Gal A A, Koss M N, Hawkins J, Evans S, Einstein H
Arch Pathol Lab Med. 1986 Jun;110(6):502-7.
Specimens from premortem pulmonary cytology, transbronchial biopsy, and autopsy were studied in 11 patients with acquired immunodeficiency syndrome who developed pulmonary cryptococcal disease. Nine of 11 patients had culture-proved cryptococcal meningitis. Extremely low T-cell helper/suppressor ratios (mean, 0.12) were observed in seven of 11 patients. In six of eight patients, transbronchial biopsy specimens showed a characteristic interstitial pattern with yeasts in the alveolar septae, minimal cellular inflammation, and no well-formed granulomas.

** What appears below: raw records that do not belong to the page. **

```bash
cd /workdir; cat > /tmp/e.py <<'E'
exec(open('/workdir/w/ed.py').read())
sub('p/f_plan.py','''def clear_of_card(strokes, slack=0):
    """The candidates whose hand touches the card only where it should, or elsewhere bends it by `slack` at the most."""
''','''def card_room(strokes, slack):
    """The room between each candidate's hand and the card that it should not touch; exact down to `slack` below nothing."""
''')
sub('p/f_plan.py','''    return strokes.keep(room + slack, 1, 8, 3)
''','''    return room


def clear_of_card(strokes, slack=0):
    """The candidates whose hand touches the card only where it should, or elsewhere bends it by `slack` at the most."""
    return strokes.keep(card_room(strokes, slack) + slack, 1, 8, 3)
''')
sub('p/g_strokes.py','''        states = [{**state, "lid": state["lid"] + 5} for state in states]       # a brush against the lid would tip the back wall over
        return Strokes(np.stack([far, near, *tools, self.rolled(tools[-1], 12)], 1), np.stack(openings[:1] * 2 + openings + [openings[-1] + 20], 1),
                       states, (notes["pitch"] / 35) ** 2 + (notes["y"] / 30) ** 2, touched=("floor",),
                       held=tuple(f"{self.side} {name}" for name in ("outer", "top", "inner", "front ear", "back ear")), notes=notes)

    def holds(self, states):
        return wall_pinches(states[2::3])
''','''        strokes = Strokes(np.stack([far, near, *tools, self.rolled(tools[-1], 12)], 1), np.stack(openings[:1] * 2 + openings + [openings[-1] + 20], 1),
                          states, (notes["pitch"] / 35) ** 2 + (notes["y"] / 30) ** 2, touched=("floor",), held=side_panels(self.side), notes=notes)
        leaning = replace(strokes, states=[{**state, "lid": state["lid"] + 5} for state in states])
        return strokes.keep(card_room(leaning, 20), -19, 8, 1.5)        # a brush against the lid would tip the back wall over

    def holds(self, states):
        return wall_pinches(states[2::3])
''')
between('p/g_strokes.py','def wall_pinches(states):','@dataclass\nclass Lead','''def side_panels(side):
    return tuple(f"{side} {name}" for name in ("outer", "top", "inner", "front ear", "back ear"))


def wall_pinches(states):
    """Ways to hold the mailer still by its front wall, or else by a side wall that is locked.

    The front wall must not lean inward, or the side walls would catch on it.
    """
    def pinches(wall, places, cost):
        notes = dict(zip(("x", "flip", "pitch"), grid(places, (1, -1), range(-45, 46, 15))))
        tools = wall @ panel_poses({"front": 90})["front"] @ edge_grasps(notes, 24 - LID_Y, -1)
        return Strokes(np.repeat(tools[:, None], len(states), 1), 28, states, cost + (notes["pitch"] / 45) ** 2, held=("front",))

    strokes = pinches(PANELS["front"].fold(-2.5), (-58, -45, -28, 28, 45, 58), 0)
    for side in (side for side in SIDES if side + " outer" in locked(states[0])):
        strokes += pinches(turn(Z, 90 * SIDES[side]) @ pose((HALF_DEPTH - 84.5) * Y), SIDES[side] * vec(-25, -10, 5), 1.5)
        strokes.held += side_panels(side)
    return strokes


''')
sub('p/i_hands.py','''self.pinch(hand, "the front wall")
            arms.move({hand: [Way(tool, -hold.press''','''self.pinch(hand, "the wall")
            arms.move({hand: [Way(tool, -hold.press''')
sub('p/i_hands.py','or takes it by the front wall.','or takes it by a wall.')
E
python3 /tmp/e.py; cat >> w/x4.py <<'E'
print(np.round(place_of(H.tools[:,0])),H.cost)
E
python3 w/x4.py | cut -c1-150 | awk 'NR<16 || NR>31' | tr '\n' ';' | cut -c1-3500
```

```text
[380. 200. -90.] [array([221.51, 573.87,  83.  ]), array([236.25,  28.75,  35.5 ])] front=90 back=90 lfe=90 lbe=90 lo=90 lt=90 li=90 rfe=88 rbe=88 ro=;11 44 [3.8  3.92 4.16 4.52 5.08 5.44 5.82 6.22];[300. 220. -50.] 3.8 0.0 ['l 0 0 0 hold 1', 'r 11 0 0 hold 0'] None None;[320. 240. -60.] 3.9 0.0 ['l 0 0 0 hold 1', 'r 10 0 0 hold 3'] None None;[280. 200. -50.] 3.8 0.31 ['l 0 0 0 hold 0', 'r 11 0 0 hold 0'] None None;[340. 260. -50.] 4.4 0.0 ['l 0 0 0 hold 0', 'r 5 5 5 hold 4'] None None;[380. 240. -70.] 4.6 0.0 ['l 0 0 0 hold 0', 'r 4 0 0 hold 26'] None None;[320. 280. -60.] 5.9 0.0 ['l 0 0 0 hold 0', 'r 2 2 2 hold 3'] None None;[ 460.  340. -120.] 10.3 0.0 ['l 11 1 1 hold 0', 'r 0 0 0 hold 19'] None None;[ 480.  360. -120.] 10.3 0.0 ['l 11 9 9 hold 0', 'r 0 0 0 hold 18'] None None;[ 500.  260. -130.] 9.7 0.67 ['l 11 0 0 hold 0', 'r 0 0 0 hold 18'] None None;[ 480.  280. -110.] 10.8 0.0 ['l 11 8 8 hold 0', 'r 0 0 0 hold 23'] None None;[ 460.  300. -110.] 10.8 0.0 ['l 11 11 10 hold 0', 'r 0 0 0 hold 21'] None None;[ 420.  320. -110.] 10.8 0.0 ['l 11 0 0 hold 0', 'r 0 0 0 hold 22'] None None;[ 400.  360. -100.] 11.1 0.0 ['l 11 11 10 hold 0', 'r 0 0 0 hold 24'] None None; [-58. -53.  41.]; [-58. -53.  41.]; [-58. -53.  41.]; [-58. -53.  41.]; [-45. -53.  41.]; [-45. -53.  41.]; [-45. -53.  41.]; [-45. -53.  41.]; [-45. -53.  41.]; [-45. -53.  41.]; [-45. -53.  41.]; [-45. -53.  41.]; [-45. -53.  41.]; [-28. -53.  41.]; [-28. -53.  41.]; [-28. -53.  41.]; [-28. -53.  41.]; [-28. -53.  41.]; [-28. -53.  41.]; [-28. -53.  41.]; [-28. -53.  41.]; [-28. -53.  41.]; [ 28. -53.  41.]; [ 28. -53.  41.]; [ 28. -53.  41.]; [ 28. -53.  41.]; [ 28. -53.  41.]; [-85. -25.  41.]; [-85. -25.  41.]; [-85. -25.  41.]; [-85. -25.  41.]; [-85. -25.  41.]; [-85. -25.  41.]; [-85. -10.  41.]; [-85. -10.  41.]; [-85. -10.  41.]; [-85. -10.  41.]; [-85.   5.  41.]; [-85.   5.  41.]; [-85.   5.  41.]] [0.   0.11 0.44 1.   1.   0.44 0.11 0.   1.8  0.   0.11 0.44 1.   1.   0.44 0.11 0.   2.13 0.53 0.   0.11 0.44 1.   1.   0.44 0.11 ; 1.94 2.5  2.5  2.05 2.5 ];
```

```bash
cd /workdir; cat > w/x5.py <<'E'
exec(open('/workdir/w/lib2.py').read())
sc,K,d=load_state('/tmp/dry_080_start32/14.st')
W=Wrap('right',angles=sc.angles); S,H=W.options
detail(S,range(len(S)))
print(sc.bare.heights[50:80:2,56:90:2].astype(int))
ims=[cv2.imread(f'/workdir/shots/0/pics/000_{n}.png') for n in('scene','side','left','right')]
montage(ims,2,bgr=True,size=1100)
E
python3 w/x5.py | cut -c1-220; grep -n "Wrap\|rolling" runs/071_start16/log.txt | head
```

On cytologic examination, organisms were present in seven (100%) of seven cell blocks and five (83%) of six smears prepared from the bronchoalveolar lavage, and in five (63%) of eight bronchial brushings. Small, poorly encapsulated yeast forms were sometimes present, requiring mucicarmine and acid mucopolysaccharide stains for confirmation of the diagnosis of pulmonary cryptococcosis. Overall, bronchoscopy yielded a diagnosis in seven of eight patients. At autopsy, two of five patients demonstrated an interstitial pattern of infection in all lobes of the lung with marked pleural thickening and giant-cell formation; two other patients showed mixed interstitial and intra-alveolar cryptococcal infiltrates. Nodal and disseminated infection were present in four patients. In patients with acquired immunodeficiency syndrome who have cryptococcal meningitis, pulmonary cryptococcal disease is common and must be distinguished from other opportunistic infections.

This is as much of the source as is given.